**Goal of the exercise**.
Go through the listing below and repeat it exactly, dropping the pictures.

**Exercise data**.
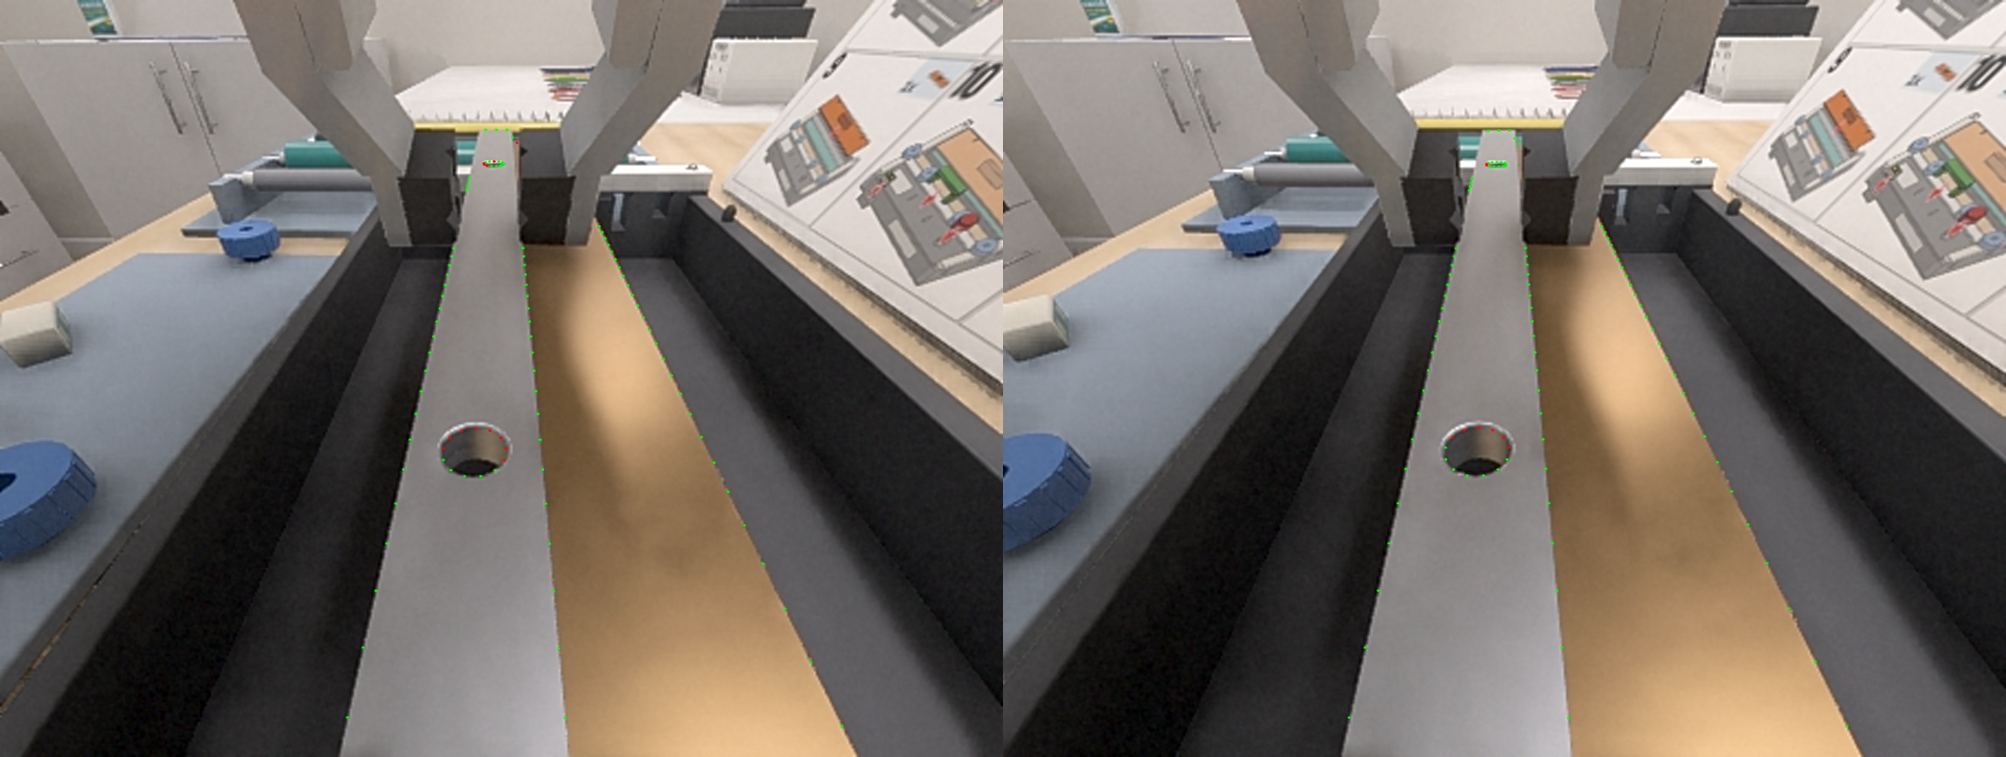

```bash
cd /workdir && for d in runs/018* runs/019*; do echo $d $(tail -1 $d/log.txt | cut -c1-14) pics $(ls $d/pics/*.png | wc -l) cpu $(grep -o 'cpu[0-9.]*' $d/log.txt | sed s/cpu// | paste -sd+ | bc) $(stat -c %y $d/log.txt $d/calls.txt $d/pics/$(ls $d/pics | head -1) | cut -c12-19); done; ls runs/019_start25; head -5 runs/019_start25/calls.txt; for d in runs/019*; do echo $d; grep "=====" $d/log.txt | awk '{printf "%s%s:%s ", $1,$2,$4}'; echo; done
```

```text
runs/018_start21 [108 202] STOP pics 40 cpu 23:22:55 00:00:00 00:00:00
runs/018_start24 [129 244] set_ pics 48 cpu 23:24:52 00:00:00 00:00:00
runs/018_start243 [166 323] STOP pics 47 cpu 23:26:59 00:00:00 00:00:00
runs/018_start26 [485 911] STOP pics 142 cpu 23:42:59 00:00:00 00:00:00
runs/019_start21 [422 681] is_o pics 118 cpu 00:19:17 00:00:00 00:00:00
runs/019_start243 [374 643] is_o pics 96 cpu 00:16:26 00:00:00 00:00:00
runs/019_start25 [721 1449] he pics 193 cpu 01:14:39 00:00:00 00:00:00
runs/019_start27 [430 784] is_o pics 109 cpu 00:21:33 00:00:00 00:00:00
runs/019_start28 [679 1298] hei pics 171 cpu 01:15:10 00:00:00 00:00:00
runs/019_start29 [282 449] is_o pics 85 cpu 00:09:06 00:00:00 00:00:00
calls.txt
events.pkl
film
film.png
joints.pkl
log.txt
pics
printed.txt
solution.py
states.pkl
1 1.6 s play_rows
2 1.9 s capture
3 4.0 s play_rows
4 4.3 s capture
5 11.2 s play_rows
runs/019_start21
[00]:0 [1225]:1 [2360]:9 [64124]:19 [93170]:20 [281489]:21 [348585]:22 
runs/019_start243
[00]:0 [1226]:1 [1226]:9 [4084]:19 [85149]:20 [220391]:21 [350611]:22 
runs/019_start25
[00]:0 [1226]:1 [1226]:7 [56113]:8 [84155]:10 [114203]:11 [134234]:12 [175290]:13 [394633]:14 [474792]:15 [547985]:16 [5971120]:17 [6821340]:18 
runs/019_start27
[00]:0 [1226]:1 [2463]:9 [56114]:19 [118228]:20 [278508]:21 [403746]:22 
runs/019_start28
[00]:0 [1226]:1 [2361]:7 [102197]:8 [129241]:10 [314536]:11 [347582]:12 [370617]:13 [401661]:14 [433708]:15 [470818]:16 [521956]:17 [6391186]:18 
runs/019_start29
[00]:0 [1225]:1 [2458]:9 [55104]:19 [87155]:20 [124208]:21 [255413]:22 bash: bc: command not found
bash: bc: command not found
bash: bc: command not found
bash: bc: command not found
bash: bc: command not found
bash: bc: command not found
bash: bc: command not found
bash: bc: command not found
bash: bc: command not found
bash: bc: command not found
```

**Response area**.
```bash
cd /workdir && for d in runs/018* runs/019*; do echo $d $(tail -1 $d/log.txt | cut -c1-14) pics $(ls $d/pics/*.png | wc -l) cpu $(grep -o 'cpu[0-9.]*' $d/log.txt | sed s/cpu// | paste -sd+ | bc) $(stat -c %y $d/log.txt $d/calls.txt $d/pics/$(ls $d/pics | head -1) | cut -c12-19); done; ls runs/019_start25; head -5 runs/019_start25/calls.txt; for d in runs/019*; do echo $d; grep "=====" $d/log.txt | awk '{printf "%s%s:%s ", $1,$2,$4}'; echo; done
```

```text
runs/018_start21 [108 202] STOP pics 40 cpu 23:22:55 00:00:00 00:00:00
runs/018_start24 [129 244] set_ pics 48 cpu 23:24:52 00:00:00 00:00:00
runs/018_start243 [166 323] STOP pics 47 cpu 23:26:59 00:00:00 00:00:00
runs/018_start26 [485 911] STOP pics 142 cpu 23:42:59 00:00:00 00:00:00
runs/019_start21 [422 681] is_o pics 118 cpu 00:19:17 00:00:00 00:00:00
runs/019_start243 [374 643] is_o pics 96 cpu 00:16:26 00:00:00 00:00:00
runs/019_start25 [721 1449] he pics 193 cpu 01:14:39 00:00:00 00:00:00
runs/019_start27 [430 784] is_o pics 109 cpu 00:21:33 00:00:00 00:00:00
runs/019_start28 [679 1298] hei pics 171 cpu 01:15:10 00:00:00 00:00:00
runs/019_start29 [282 449] is_o pics 85 cpu 00:09:06 00:00:00 00:00:00
calls.txt
events.pkl
film
film.png
joints.pkl
log.txt
pics
printed.txt
solution.py
states.pkl
1 1.6 s play_rows
2 1.9 s capture
3 4.0 s play_rows
4 4.3 s capture
5 11.2 s play_rows
runs/019_start21
[00]:0 [1225]:1 [2360]:9 [64124]:19 [93170]:20 [281489]:21 [348585]:22 
runs/019_start243
[00]:0 [1226]:1 [1226]:9 [4084]:19 [85149]:20 [220391]:21 [350611]:22 
runs/019_start25
[00]:0 [1226]:1 [1226]:7 [56113]:8 [84155]:10 [114203]:11 [134234]:12 [175290]:13 [394633]:14 [474792]:15 [547985]:16 [5971120]:17 [6821340]:18 
runs/019_start27
[00]:0 [1226]:1 [2463]:9 [56114]:19 [118228]:20 [278508]:21 [403746]:22 
runs/019_start28
[00]:0 [1226]:1 [2361]:7 [102197]:8 [129241]:10 [314536]:11 [347582]:12 [370617]:13 [401661]:14 [433708]:15 [470818]:16 [521956]:17 [6391186]:18 
runs/019_start29
[00]:0 [1225]:1 [2458]:9 [55104]:19 [87155]:20 [124208]:21 [255413]:22 bash: bc: command not found
bash: bc: command not found
bash: bc: command not found
bash: bc: command not found
bash: bc: command not found
bash: bc: command not found
bash: bc: command not found
bash: bc: command not found
bash: bc: command not found
bash: bc: command not found
```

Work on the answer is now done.